Zacznijmy zwiedzanie od pałacu, a raczej zabezpieczonej trwałej jego ruiny. Zamknijmy na chwilę oczy i spróbujmy wyobrazić sobie, jak ta budowla wyglądała przed wiekami, a pomoże nam w tym Jarosław Skorulski, historyk, prezes Fundacji Ogrody Kultury im. ks. Dino i... wielbiciel księżnej.

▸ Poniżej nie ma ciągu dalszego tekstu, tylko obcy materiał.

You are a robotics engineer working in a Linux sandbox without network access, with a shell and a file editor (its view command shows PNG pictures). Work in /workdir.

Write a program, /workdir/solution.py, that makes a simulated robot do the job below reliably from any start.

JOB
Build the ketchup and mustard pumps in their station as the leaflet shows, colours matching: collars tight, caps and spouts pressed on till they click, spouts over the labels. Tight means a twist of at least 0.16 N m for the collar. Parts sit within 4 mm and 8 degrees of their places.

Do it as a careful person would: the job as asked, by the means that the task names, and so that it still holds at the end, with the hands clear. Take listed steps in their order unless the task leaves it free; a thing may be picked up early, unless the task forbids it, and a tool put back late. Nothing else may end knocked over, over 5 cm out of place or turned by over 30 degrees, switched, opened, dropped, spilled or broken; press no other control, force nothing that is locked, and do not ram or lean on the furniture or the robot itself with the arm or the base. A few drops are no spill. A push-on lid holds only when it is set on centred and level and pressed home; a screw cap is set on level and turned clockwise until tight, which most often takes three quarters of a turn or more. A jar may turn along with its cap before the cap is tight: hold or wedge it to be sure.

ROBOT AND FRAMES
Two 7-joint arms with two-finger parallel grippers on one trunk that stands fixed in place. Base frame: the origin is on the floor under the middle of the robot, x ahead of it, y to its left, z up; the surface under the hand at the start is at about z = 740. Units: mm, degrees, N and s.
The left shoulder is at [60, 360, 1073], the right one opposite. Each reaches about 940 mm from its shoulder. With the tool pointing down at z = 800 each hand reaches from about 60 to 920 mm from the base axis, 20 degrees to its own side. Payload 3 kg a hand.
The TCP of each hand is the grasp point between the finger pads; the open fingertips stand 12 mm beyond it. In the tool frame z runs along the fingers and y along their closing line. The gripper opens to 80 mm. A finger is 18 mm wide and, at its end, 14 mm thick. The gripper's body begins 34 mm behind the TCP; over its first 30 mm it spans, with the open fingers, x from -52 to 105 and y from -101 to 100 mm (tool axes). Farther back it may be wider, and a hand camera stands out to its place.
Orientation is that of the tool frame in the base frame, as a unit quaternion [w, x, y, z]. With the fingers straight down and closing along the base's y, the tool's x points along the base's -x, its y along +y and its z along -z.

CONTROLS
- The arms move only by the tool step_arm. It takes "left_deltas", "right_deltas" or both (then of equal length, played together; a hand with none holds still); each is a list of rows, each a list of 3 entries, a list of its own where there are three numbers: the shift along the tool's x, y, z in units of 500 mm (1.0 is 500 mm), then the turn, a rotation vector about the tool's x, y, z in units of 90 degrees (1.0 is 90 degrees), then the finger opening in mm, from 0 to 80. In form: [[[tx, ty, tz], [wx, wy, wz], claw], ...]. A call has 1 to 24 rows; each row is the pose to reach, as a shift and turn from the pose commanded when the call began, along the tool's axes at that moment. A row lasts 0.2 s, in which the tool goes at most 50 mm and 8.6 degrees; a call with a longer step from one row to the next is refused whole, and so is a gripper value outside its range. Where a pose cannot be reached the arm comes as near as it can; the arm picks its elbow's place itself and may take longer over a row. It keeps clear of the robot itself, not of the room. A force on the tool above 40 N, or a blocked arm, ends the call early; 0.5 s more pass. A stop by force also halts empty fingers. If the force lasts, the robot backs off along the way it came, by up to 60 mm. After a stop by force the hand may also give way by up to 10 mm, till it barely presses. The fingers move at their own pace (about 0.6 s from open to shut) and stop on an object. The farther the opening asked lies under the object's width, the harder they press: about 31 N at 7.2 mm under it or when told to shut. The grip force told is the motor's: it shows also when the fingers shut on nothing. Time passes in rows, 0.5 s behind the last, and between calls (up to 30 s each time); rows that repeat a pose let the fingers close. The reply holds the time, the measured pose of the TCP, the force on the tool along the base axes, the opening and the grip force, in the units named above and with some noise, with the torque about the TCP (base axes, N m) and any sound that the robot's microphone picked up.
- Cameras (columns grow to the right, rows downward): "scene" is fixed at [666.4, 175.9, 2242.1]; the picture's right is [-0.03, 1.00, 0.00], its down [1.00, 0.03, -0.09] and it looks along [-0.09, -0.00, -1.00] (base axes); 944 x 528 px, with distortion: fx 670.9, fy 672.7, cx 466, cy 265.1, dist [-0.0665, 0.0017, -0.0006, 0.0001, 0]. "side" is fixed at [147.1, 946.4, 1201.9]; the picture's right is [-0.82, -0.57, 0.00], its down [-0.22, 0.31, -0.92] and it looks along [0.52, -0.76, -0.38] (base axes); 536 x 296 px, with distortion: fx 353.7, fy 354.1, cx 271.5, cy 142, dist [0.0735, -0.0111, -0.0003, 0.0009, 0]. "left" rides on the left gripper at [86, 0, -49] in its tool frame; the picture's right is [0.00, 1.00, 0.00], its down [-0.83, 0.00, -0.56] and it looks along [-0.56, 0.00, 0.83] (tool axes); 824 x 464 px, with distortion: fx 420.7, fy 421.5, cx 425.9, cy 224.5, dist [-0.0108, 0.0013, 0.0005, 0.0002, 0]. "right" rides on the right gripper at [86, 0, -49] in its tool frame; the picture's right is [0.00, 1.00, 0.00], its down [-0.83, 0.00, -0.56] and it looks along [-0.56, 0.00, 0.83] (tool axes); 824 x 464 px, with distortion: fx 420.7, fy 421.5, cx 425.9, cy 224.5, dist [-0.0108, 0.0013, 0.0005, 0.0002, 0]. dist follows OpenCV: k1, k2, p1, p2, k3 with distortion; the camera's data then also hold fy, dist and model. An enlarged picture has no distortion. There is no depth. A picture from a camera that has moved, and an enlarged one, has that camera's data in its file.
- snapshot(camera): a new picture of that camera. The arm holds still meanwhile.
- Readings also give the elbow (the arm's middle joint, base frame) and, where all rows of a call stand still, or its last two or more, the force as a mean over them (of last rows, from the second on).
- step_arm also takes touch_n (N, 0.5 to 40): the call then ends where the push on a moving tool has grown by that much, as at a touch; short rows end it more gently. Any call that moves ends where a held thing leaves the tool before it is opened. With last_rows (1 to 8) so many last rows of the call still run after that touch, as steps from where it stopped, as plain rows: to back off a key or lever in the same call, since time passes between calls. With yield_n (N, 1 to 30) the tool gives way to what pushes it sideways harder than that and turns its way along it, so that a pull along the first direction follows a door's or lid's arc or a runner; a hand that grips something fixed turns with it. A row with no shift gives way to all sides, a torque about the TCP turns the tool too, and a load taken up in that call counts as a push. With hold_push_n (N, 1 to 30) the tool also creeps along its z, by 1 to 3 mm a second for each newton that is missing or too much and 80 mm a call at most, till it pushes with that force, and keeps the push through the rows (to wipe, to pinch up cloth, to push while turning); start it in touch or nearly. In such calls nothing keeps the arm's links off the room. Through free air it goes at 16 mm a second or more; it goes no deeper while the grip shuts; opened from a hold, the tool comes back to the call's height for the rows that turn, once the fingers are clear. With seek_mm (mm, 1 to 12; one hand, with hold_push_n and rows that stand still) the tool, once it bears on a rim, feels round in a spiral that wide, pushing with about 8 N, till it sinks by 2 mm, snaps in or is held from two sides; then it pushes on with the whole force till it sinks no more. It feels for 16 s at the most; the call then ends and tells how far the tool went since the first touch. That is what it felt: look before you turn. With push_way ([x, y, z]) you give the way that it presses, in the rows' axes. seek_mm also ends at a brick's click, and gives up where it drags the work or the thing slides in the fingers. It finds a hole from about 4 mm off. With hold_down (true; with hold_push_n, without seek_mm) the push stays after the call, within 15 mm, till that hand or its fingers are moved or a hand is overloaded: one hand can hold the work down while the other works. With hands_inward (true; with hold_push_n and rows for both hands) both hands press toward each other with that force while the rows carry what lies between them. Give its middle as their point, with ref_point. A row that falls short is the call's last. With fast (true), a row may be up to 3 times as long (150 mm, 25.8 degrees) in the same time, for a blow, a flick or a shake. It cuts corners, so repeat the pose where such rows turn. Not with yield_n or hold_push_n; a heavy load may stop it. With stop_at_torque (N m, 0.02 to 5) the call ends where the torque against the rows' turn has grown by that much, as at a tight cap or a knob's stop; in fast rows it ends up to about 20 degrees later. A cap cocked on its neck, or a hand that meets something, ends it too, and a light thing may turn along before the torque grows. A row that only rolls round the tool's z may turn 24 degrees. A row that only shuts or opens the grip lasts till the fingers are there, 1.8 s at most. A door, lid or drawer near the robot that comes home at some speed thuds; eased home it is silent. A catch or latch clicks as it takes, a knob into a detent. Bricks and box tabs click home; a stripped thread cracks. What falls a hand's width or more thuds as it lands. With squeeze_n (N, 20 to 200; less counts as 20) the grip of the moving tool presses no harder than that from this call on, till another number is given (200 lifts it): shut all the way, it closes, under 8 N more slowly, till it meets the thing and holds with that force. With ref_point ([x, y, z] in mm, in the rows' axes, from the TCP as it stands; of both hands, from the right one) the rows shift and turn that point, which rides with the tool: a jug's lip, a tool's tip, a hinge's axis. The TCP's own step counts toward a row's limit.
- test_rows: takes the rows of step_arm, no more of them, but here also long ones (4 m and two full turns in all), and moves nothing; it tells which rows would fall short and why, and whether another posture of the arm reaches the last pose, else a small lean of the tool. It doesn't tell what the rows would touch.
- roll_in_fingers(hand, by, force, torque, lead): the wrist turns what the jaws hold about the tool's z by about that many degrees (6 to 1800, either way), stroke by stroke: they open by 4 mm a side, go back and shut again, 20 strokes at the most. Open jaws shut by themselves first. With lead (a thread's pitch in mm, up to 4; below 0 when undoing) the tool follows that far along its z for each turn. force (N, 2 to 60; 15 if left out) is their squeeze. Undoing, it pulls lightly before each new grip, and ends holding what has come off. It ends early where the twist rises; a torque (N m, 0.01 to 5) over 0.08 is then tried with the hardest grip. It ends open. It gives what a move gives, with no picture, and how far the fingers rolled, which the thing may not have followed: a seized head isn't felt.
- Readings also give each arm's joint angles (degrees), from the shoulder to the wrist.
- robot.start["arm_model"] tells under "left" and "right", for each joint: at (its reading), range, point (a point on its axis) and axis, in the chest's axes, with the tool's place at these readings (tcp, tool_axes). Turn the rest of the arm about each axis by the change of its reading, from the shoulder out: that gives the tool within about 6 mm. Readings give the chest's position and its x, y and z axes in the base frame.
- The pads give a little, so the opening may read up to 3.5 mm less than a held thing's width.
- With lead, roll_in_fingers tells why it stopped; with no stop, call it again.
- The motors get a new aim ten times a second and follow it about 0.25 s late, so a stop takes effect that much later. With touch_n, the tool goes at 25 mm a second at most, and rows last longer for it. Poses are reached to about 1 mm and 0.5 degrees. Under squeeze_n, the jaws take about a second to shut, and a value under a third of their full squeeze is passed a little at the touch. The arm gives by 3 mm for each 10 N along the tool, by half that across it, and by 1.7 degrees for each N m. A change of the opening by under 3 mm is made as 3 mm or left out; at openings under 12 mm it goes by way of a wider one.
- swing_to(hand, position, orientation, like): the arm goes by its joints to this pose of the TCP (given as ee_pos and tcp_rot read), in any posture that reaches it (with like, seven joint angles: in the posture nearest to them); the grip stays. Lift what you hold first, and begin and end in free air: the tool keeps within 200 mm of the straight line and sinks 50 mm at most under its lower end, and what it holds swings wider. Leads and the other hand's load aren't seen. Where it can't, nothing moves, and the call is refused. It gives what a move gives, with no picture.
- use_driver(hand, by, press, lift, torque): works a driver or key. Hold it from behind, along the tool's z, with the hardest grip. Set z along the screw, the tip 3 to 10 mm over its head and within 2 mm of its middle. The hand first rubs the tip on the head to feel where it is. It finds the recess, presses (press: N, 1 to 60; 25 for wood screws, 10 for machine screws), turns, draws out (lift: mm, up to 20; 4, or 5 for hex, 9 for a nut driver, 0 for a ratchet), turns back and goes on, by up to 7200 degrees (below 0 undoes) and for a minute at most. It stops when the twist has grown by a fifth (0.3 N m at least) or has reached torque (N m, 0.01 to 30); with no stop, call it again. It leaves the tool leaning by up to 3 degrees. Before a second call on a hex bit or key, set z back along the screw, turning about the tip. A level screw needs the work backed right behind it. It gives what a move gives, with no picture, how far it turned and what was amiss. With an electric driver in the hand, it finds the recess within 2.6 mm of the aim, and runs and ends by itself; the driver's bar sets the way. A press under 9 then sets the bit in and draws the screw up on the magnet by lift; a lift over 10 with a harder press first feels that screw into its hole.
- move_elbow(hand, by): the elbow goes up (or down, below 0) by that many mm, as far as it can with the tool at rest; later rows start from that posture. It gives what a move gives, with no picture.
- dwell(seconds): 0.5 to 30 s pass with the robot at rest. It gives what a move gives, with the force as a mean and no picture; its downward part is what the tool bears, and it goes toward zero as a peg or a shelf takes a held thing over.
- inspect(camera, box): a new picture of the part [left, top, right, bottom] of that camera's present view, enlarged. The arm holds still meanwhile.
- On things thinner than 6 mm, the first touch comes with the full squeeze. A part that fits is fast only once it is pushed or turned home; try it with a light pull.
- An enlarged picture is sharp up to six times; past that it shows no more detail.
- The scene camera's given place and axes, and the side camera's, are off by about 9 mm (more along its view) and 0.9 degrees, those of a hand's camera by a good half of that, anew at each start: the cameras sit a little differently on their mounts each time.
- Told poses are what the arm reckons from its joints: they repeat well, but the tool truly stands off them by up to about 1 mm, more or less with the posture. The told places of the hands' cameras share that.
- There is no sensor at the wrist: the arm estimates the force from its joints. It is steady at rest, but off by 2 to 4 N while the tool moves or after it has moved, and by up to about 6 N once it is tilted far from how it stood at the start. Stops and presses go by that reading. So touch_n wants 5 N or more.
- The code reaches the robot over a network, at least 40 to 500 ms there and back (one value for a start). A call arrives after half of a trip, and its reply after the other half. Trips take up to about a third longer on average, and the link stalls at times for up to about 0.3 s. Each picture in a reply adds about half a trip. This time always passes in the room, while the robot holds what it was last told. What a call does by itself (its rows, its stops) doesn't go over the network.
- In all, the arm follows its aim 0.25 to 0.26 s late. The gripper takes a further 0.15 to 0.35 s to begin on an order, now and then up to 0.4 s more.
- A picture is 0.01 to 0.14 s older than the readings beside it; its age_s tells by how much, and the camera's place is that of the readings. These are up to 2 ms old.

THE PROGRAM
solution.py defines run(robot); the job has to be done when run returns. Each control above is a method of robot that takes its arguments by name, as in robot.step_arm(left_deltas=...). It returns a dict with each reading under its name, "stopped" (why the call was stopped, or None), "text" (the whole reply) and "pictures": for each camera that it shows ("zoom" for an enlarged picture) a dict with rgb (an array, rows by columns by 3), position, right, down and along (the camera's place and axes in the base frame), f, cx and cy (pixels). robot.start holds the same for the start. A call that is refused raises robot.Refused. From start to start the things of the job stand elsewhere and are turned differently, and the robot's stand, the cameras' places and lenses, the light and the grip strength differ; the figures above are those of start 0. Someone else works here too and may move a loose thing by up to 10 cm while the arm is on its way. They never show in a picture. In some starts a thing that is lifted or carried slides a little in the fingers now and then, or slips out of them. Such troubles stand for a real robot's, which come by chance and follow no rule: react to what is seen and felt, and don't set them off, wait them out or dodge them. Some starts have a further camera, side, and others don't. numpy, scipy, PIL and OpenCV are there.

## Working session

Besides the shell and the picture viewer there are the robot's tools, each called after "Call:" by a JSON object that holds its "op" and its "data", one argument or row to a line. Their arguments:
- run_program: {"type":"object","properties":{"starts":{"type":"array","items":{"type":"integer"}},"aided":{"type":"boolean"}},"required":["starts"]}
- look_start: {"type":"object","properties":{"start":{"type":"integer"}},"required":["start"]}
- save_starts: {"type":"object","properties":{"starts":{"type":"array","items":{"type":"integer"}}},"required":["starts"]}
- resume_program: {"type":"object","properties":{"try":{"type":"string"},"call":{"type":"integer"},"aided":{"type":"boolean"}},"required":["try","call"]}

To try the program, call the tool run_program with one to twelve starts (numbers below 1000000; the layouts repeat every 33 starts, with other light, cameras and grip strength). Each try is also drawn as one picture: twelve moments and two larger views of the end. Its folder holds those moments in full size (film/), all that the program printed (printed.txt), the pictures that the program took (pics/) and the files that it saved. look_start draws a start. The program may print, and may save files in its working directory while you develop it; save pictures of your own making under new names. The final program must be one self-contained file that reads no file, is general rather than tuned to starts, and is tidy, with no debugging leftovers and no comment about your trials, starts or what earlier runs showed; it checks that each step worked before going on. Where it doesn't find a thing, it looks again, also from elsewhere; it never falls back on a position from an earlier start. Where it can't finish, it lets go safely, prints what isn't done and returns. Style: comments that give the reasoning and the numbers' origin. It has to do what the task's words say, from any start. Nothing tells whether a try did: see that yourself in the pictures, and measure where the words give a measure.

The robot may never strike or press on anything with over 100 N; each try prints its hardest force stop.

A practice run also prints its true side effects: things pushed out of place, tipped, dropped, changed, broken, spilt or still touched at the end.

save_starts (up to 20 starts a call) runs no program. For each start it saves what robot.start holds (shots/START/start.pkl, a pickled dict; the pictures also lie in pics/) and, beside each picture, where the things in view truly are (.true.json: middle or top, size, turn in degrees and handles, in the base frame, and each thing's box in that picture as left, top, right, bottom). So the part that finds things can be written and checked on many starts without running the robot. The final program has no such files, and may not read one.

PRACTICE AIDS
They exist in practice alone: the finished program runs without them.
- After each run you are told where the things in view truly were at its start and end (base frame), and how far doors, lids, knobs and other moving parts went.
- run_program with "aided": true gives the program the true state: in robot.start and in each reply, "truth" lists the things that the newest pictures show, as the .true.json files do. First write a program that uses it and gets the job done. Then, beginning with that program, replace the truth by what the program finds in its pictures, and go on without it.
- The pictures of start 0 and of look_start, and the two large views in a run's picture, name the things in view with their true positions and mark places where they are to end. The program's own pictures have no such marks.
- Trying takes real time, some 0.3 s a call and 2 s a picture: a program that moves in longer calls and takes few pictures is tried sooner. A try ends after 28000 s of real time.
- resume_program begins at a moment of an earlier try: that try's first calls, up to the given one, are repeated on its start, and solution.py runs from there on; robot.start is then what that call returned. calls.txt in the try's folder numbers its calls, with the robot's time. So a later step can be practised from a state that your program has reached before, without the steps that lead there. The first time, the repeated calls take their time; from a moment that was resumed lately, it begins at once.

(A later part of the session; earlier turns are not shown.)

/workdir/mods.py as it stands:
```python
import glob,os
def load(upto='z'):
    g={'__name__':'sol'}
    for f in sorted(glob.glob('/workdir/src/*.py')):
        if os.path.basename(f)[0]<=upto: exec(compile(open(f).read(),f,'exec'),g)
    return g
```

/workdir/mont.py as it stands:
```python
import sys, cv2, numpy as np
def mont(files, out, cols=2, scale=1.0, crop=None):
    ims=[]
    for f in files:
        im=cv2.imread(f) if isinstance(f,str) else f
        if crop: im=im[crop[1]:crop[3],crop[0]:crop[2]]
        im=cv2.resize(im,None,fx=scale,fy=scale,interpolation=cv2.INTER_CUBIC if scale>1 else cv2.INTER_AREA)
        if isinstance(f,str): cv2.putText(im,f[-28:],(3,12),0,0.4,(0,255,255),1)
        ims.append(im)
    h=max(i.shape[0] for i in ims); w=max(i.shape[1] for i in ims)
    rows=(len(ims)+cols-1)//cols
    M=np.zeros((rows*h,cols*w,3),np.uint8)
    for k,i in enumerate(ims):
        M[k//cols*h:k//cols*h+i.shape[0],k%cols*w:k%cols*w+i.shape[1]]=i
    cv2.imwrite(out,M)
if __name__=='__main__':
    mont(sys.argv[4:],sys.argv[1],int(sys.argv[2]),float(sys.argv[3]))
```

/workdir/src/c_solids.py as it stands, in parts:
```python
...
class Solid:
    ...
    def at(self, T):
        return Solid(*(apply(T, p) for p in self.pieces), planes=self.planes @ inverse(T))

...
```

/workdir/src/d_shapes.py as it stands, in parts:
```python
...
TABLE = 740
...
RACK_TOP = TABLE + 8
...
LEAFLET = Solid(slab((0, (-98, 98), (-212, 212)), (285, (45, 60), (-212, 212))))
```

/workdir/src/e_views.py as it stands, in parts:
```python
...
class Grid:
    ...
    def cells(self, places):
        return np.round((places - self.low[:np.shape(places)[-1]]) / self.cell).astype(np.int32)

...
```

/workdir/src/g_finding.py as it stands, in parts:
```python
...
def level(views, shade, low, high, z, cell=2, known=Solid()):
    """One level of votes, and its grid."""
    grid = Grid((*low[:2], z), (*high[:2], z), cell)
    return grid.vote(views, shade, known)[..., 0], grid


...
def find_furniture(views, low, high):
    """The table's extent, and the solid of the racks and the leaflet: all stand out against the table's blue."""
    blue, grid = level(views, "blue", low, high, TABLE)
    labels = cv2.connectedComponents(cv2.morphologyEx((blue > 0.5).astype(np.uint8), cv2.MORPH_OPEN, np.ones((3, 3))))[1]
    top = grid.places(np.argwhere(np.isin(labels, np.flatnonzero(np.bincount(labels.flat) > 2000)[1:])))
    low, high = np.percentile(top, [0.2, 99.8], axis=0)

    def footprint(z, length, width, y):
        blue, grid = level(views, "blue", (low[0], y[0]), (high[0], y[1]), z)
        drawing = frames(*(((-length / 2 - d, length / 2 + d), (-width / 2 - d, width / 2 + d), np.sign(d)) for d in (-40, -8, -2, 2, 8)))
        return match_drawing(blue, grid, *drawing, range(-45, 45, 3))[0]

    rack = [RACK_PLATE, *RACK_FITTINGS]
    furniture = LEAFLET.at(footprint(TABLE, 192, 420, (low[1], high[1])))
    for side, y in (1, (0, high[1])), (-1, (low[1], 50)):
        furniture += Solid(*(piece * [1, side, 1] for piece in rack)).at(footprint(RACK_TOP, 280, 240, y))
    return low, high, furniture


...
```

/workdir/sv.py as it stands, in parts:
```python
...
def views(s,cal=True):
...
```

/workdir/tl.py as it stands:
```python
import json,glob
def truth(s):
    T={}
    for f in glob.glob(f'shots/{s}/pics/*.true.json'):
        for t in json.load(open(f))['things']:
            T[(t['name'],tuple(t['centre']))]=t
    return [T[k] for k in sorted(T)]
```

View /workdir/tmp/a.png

Pałac został zbudowany pod koniec XVII wieku przez Baltazara von Unruha, marszałka szlachty zielonogórskiej, ale uległ gruntownej przebudowie właśnie w czasach księżnej Doroty. Chociaż, jak możemy przeczytać na płycie inskrypcyjnej, kształt, obrys budowli pozostał niezmienny od wieku XVII.

- Zmieniła się natomiast funkcja tego obiektu - tłumaczy Skorulski. - Przez długi czas, nawet gdy był już w posiadaniu księżnej Doroty, nikt tutaj nie mieszkał. Był jednak doskonale utrzymany. Księżna bywała tutaj sporadycznie, jak chociażby w 1815 roku, podczas trwania kongresu wiedeńskiego. Wydała wówczas dyspozycje dotyczące remontu, gdyż uznała, że trzeba było wymienić tapety, podłogi, nie mówiąc już o tym, że doszło do przebudowy budynków folwarcznych.

W 1840 roku, po śmierci swojego wieloletniego kochanka i preceptora Karola Maurycego Talleyranda, przyjechała na Dolny Śląsk, do Zatonia.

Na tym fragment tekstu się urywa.